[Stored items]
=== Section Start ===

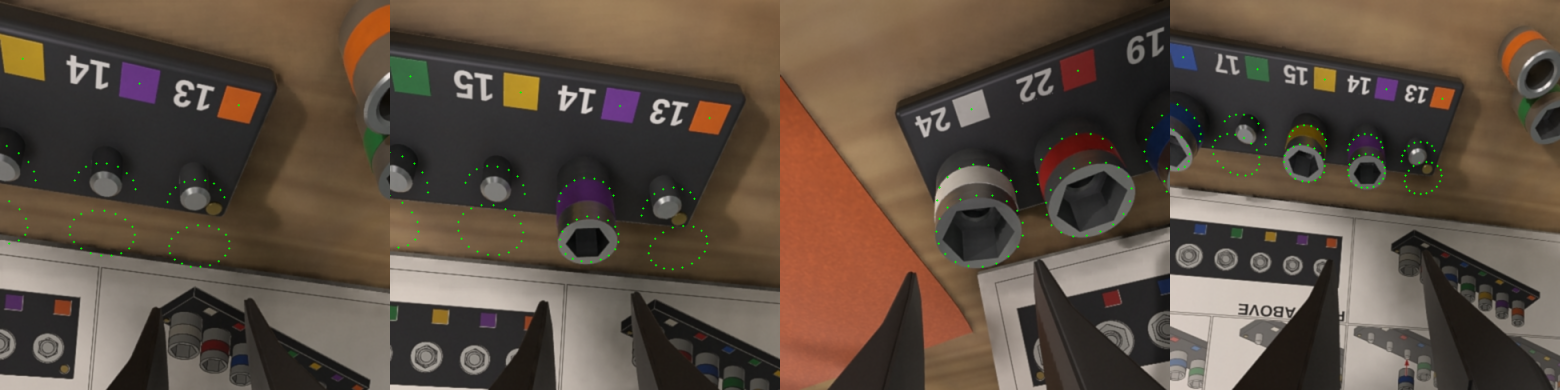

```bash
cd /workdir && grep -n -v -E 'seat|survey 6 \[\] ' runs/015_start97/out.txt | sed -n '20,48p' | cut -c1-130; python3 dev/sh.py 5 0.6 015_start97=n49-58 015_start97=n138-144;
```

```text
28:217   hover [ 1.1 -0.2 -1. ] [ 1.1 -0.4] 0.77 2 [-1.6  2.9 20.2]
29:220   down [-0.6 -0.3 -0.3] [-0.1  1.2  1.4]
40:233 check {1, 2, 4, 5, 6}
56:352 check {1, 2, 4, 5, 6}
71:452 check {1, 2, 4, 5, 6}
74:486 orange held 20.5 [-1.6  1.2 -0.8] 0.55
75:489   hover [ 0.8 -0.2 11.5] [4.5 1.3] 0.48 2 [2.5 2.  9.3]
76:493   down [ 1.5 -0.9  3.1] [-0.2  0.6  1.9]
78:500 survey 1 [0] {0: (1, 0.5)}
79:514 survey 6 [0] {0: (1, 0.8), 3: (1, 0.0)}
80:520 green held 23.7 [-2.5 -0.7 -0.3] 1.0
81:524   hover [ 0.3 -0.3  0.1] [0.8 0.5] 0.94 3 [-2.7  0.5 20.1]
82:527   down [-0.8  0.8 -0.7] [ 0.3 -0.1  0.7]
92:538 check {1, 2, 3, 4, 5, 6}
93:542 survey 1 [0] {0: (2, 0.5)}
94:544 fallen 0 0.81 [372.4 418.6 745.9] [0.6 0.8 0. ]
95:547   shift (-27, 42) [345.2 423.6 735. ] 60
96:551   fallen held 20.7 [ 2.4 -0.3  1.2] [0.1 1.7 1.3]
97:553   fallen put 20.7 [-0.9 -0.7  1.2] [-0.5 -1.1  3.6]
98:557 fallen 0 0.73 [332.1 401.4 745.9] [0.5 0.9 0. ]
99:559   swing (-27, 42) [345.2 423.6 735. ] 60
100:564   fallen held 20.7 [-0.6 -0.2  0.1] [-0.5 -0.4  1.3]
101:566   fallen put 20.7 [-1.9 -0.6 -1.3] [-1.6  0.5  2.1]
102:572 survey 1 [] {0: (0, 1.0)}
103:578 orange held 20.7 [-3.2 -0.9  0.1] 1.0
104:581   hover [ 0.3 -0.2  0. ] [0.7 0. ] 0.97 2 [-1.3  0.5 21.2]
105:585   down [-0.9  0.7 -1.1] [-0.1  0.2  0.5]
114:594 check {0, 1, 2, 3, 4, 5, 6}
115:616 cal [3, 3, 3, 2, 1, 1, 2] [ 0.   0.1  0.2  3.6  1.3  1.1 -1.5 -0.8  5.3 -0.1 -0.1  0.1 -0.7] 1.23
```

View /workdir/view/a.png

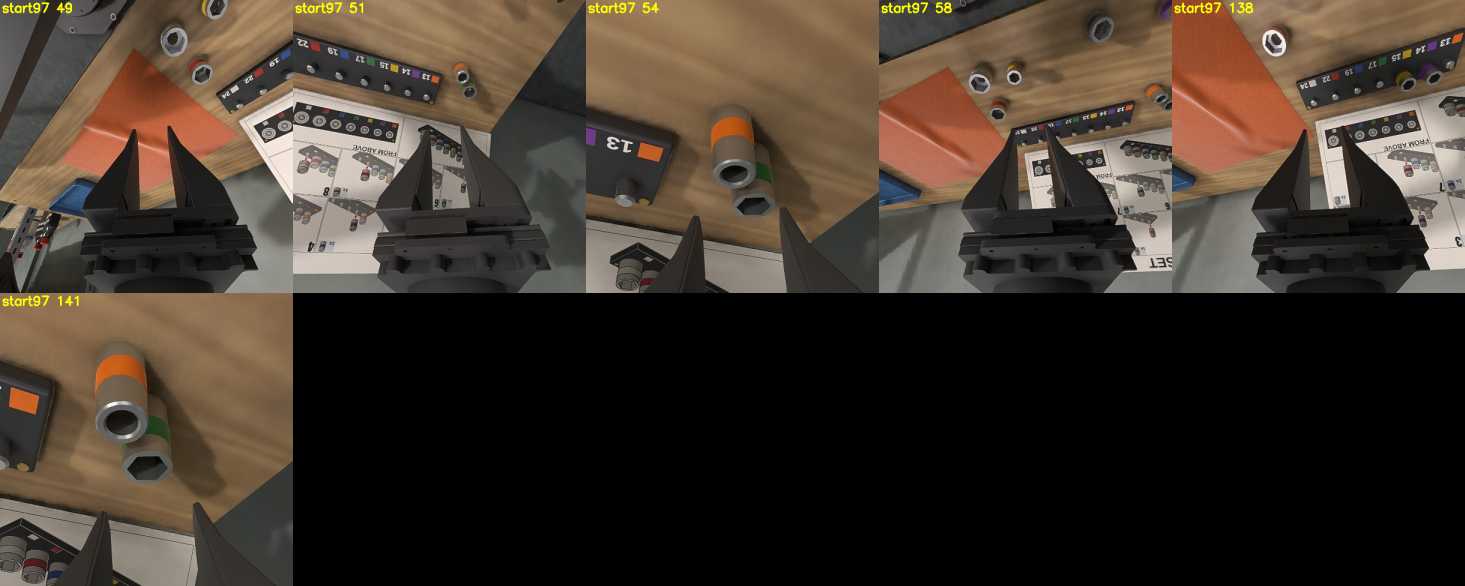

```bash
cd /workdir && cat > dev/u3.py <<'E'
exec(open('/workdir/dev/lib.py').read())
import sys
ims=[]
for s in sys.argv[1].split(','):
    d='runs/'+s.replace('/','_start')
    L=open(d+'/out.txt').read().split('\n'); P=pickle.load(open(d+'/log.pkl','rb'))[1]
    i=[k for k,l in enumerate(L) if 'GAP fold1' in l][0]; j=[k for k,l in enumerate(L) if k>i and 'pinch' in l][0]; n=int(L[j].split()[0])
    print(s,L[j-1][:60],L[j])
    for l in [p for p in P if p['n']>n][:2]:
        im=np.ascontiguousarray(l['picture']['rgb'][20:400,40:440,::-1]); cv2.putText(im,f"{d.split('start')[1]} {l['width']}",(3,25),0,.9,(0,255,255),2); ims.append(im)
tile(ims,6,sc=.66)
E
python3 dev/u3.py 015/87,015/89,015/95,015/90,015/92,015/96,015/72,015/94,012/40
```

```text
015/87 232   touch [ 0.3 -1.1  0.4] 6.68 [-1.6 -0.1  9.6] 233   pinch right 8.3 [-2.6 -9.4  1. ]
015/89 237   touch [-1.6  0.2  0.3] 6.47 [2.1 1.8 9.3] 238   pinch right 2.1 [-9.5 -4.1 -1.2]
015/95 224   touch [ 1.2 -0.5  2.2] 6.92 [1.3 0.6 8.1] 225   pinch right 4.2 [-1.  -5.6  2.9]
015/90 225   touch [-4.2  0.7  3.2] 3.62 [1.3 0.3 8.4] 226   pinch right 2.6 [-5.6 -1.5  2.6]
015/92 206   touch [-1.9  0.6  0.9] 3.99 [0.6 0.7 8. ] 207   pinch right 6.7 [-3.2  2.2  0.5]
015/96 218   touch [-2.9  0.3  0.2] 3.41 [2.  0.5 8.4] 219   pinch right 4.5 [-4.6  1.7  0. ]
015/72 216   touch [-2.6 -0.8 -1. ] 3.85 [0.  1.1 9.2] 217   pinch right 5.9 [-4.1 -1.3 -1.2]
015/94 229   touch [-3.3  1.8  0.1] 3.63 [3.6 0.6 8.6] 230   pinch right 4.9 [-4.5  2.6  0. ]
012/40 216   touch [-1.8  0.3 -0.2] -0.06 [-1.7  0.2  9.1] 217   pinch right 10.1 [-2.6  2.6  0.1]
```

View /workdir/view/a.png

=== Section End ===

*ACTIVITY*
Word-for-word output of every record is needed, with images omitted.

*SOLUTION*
```bash
cd /workdir && grep -n -v -E 'seat|survey 6 \[\] ' runs/015_start97/out.txt | sed -n '20,48p' | cut -c1-130; python3 dev/sh.py 5 0.6 015_start97=n49-58 015_start97=n138-144;
```

```text
28:217   hover [ 1.1 -0.2 -1. ] [ 1.1 -0.4] 0.77 2 [-1.6  2.9 20.2]
29:220   down [-0.6 -0.3 -0.3] [-0.1  1.2  1.4]
40:233 check {1, 2, 4, 5, 6}
56:352 check {1, 2, 4, 5, 6}
71:452 check {1, 2, 4, 5, 6}
74:486 orange held 20.5 [-1.6  1.2 -0.8] 0.55
75:489   hover [ 0.8 -0.2 11.5] [4.5 1.3] 0.48 2 [2.5 2.  9.3]
76:493   down [ 1.5 -0.9  3.1] [-0.2  0.6  1.9]
78:500 survey 1 [0] {0: (1, 0.5)}
79:514 survey 6 [0] {0: (1, 0.8), 3: (1, 0.0)}
80:520 green held 23.7 [-2.5 -0.7 -0.3] 1.0
81:524   hover [ 0.3 -0.3  0.1] [0.8 0.5] 0.94 3 [-2.7  0.5 20.1]
82:527   down [-0.8  0.8 -0.7] [ 0.3 -0.1  0.7]
92:538 check {1, 2, 3, 4, 5, 6}
93:542 survey 1 [0] {0: (2, 0.5)}
94:544 fallen 0 0.81 [372.4 418.6 745.9] [0.6 0.8 0. ]
95:547   shift (-27, 42) [345.2 423.6 735. ] 60
96:551   fallen held 20.7 [ 2.4 -0.3  1.2] [0.1 1.7 1.3]
97:553   fallen put 20.7 [-0.9 -0.7  1.2] [-0.5 -1.1  3.6]
98:557 fallen 0 0.73 [332.1 401.4 745.9] [0.5 0.9 0. ]
99:559   swing (-27, 42) [345.2 423.6 735. ] 60
100:564   fallen held 20.7 [-0.6 -0.2  0.1] [-0.5 -0.4  1.3]
101:566   fallen put 20.7 [-1.9 -0.6 -1.3] [-1.6  0.5  2.1]
102:572 survey 1 [] {0: (0, 1.0)}
103:578 orange held 20.7 [-3.2 -0.9  0.1] 1.0
104:581   hover [ 0.3 -0.2  0. ] [0.7 0. ] 0.97 2 [-1.3  0.5 21.2]
105:585   down [-0.9  0.7 -1.1] [-0.1  0.2  0.5]
114:594 check {0, 1, 2, 3, 4, 5, 6}
115:616 cal [3, 3, 3, 2, 1, 1, 2] [ 0.   0.1  0.2  3.6  1.3  1.1 -1.5 -0.8  5.3 -0.1 -0.1  0.1 -0.7] 1.23
```

View /workdir/view/a.png


```bash
cd /workdir && cat > dev/u3.py <<'E'
exec(open('/workdir/dev/lib.py').read())
import sys
ims=[]
for s in sys.argv[1].split(','):
    d='runs/'+s.replace('/','_start')
    L=open(d+'/out.txt').read().split('\n'); P=pickle.load(open(d+'/log.pkl','rb'))[1]
    i=[k for k,l in enumerate(L) if 'GAP fold1' in l][0]; j=[k for k,l in enumerate(L) if k>i and 'pinch' in l][0]; n=int(L[j].split()[0])
    print(s,L[j-1][:60],L[j])
    for l in [p for p in P if p['n']>n][:2]:
        im=np.ascontiguousarray(l['picture']['rgb'][20:400,40:440,::-1]); cv2.putText(im,f"{d.split('start')[1]} {l['width']}",(3,25),0,.9,(0,255,255),2); ims.append(im)
tile(ims,6,sc=.66)
E
python3 dev/u3.py 015/87,015/89,015/95,015/90,015/92,015/96,015/72,015/94,012/40
```

```text
015/87 232   touch [ 0.3 -1.1  0.4] 6.68 [-1.6 -0.1  9.6] 233   pinch right 8.3 [-2.6 -9.4  1. ]
015/89 237   touch [-1.6  0.2  0.3] 6.47 [2.1 1.8 9.3] 238   pinch right 2.1 [-9.5 -4.1 -1.2]
015/95 224   touch [ 1.2 -0.5  2.2] 6.92 [1.3 0.6 8.1] 225   pinch right 4.2 [-1.  -5.6  2.9]
015/90 225   touch [-4.2  0.7  3.2] 3.62 [1.3 0.3 8.4] 226   pinch right 2.6 [-5.6 -1.5  2.6]
015/92 206   touch [-1.9  0.6  0.9] 3.99 [0.6 0.7 8. ] 207   pinch right 6.7 [-3.2  2.2  0.5]
015/96 218   touch [-2.9  0.3  0.2] 3.41 [2.  0.5 8.4] 219   pinch right 4.5 [-4.6  1.7  0. ]
015/72 216   touch [-2.6 -0.8 -1. ] 3.85 [0.  1.1 9.2] 217   pinch right 5.9 [-4.1 -1.3 -1.2]
015/94 229   touch [-3.3  1.8  0.1] 3.63 [3.6 0.6 8.6] 230   pinch right 4.9 [-4.5  2.6  0. ]
012/40 216   touch [-1.8  0.3 -0.2] -0.06 [-1.7  0.2  9.1] 217   pinch right 10.1 [-2.6  2.6  0.1]
```

View /workdir/view/a.png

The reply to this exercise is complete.